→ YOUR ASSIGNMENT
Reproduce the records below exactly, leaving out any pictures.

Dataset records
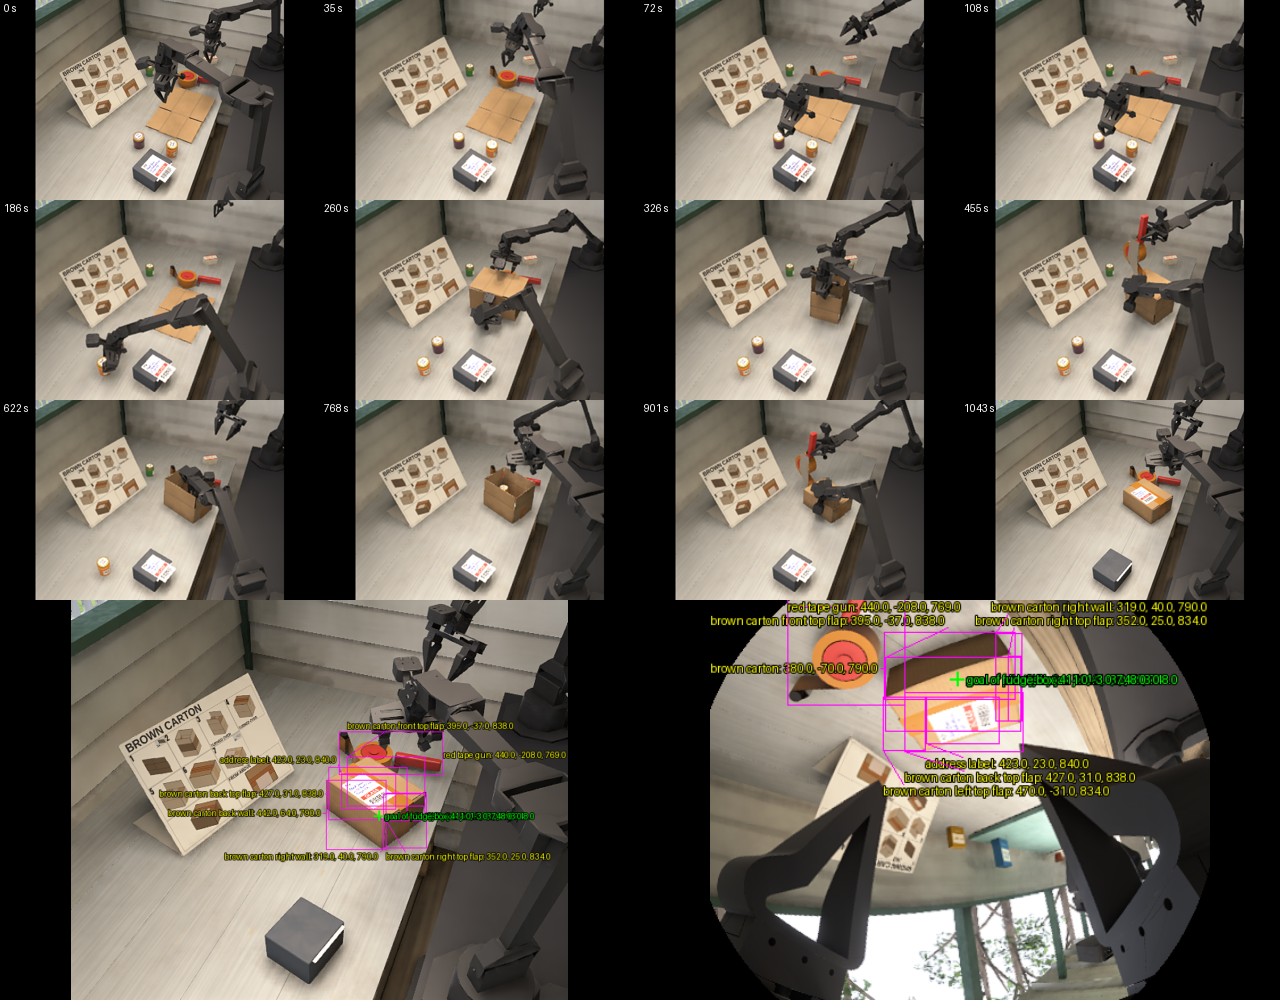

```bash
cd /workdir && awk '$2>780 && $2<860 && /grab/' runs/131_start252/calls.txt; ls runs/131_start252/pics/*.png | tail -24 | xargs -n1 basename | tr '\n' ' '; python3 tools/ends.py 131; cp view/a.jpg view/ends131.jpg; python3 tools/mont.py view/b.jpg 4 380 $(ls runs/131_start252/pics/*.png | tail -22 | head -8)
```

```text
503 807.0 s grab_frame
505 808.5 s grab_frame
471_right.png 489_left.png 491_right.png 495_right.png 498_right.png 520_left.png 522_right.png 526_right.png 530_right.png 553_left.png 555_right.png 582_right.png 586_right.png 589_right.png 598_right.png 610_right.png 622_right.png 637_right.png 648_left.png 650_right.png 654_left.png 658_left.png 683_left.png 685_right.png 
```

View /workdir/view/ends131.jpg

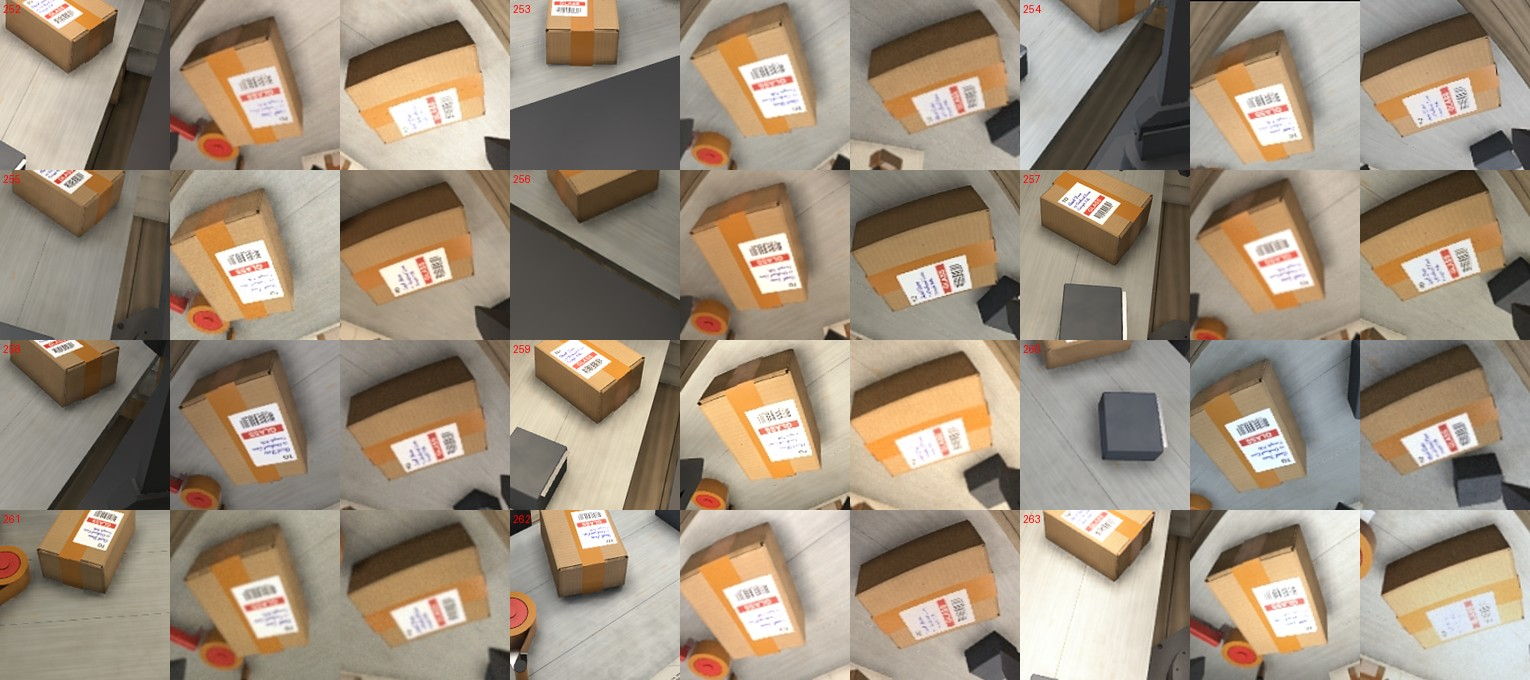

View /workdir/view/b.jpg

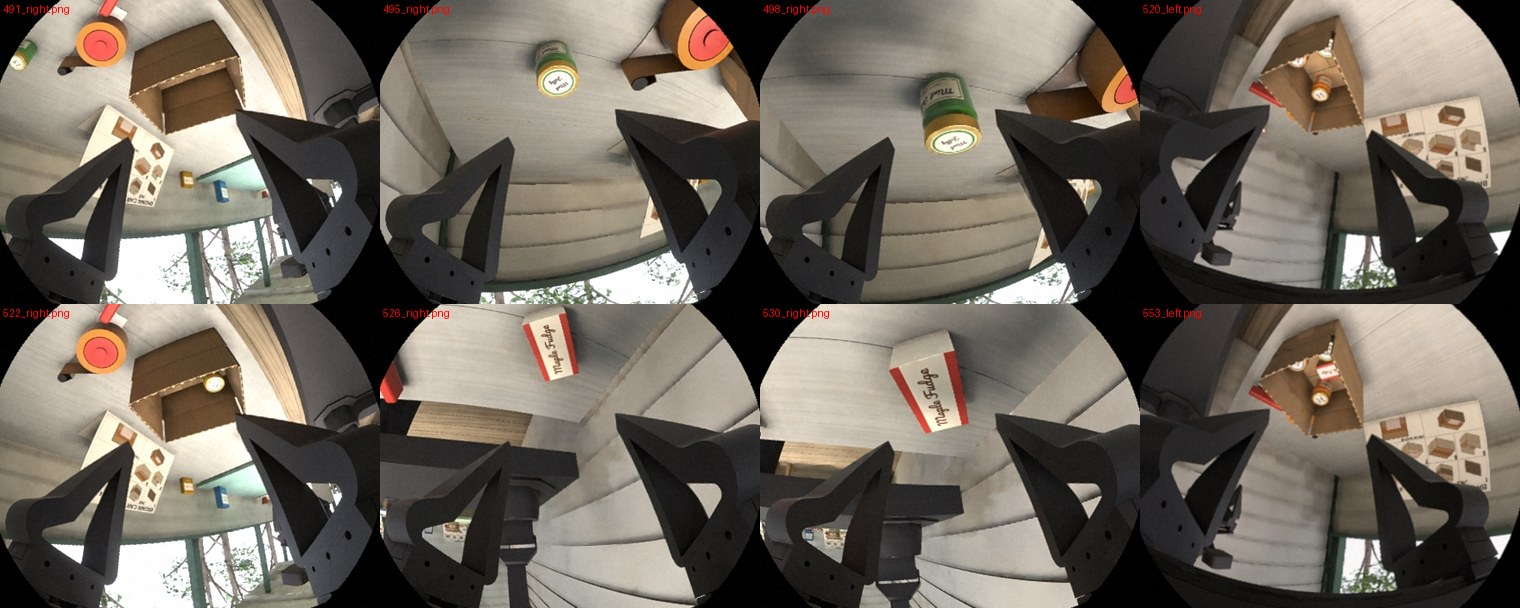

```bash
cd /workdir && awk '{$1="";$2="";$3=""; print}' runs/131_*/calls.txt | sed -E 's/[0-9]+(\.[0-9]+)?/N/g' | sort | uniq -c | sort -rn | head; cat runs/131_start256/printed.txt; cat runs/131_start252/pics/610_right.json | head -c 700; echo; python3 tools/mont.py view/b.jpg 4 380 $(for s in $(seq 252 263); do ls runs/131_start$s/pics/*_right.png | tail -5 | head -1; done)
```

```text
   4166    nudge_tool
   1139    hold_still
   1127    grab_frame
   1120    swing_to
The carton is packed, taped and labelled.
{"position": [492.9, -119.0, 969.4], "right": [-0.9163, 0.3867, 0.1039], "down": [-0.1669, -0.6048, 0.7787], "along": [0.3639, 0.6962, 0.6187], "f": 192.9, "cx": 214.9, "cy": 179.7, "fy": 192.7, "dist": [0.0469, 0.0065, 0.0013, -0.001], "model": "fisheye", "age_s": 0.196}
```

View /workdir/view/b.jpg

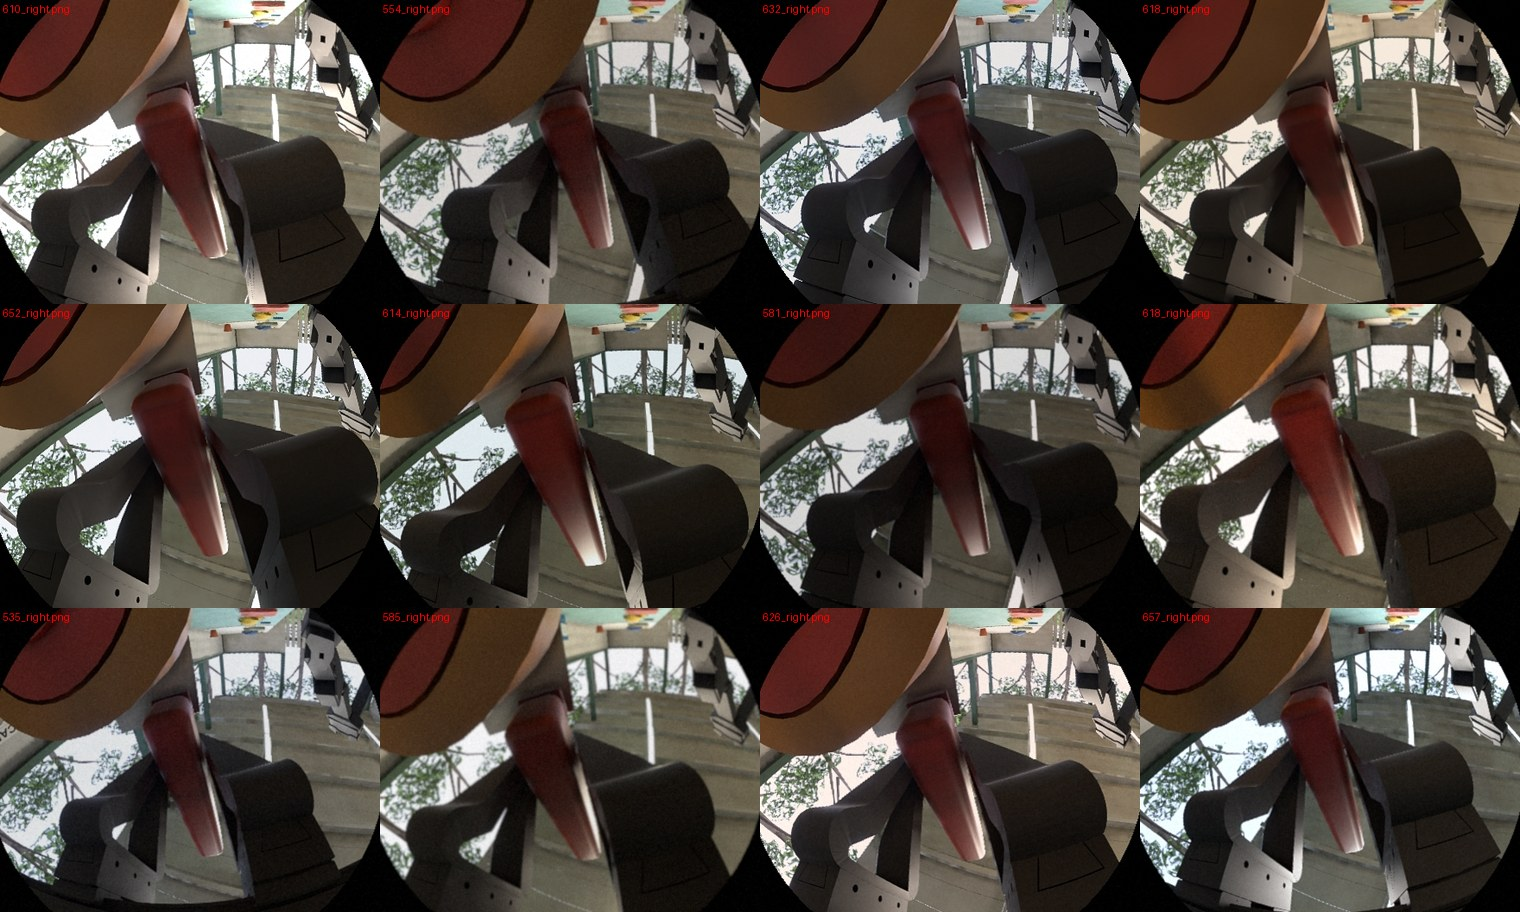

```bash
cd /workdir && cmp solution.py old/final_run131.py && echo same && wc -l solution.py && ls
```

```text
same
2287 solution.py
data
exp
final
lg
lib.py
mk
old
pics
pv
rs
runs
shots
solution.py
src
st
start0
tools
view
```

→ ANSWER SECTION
```bash
cd /workdir && awk '$2>780 && $2<860 && /grab/' runs/131_start252/calls.txt; ls runs/131_start252/pics/*.png | tail -24 | xargs -n1 basename | tr '\n' ' '; python3 tools/ends.py 131; cp view/a.jpg view/ends131.jpg; python3 tools/mont.py view/b.jpg 4 380 $(ls runs/131_start252/pics/*.png | tail -22 | head -8)
```

```text
503 807.0 s grab_frame
505 808.5 s grab_frame
471_right.png 489_left.png 491_right.png 495_right.png 498_right.png 520_left.png 522_right.png 526_right.png 530_right.png 553_left.png 555_right.png 582_right.png 586_right.png 589_right.png 598_right.png 610_right.png 622_right.png 637_right.png 648_left.png 650_right.png 654_left.png 658_left.png 683_left.png 685_right.png 
```

View /workdir/view/ends131.jpg


View /workdir/view/b.jpg


```bash
cd /workdir && awk '{$1="";$2="";$3=""; print}' runs/131_*/calls.txt | sed -E 's/[0-9]+(\.[0-9]+)?/N/g' | sort | uniq -c | sort -rn | head; cat runs/131_start256/printed.txt; cat runs/131_start252/pics/610_right.json | head -c 700; echo; python3 tools/mont.py view/b.jpg 4 380 $(for s in $(seq 252 263); do ls runs/131_start$s/pics/*_right.png | tail -5 | head -1; done)
```

```text
   4166    nudge_tool
   1139    hold_still
   1127    grab_frame
   1120    swing_to
The carton is packed, taped and labelled.
{"position": [492.9, -119.0, 969.4], "right": [-0.9163, 0.3867, 0.1039], "down": [-0.1669, -0.6048, 0.7787], "along": [0.3639, 0.6962, 0.6187], "f": 192.9, "cx": 214.9, "cy": 179.7, "fy": 192.7, "dist": [0.0469, 0.0065, 0.0013, -0.001], "model": "fisheye", "age_s": 0.196}
```

View /workdir/view/b.jpg


```bash
cd /workdir && cmp solution.py old/final_run131.py && echo same && wc -l solution.py && ls
```

```text
same
2287 solution.py
data
exp
final
lg
lib.py
mk
old
pics
pv
rs
runs
shots
solution.py
src
st
start0
tools
view
```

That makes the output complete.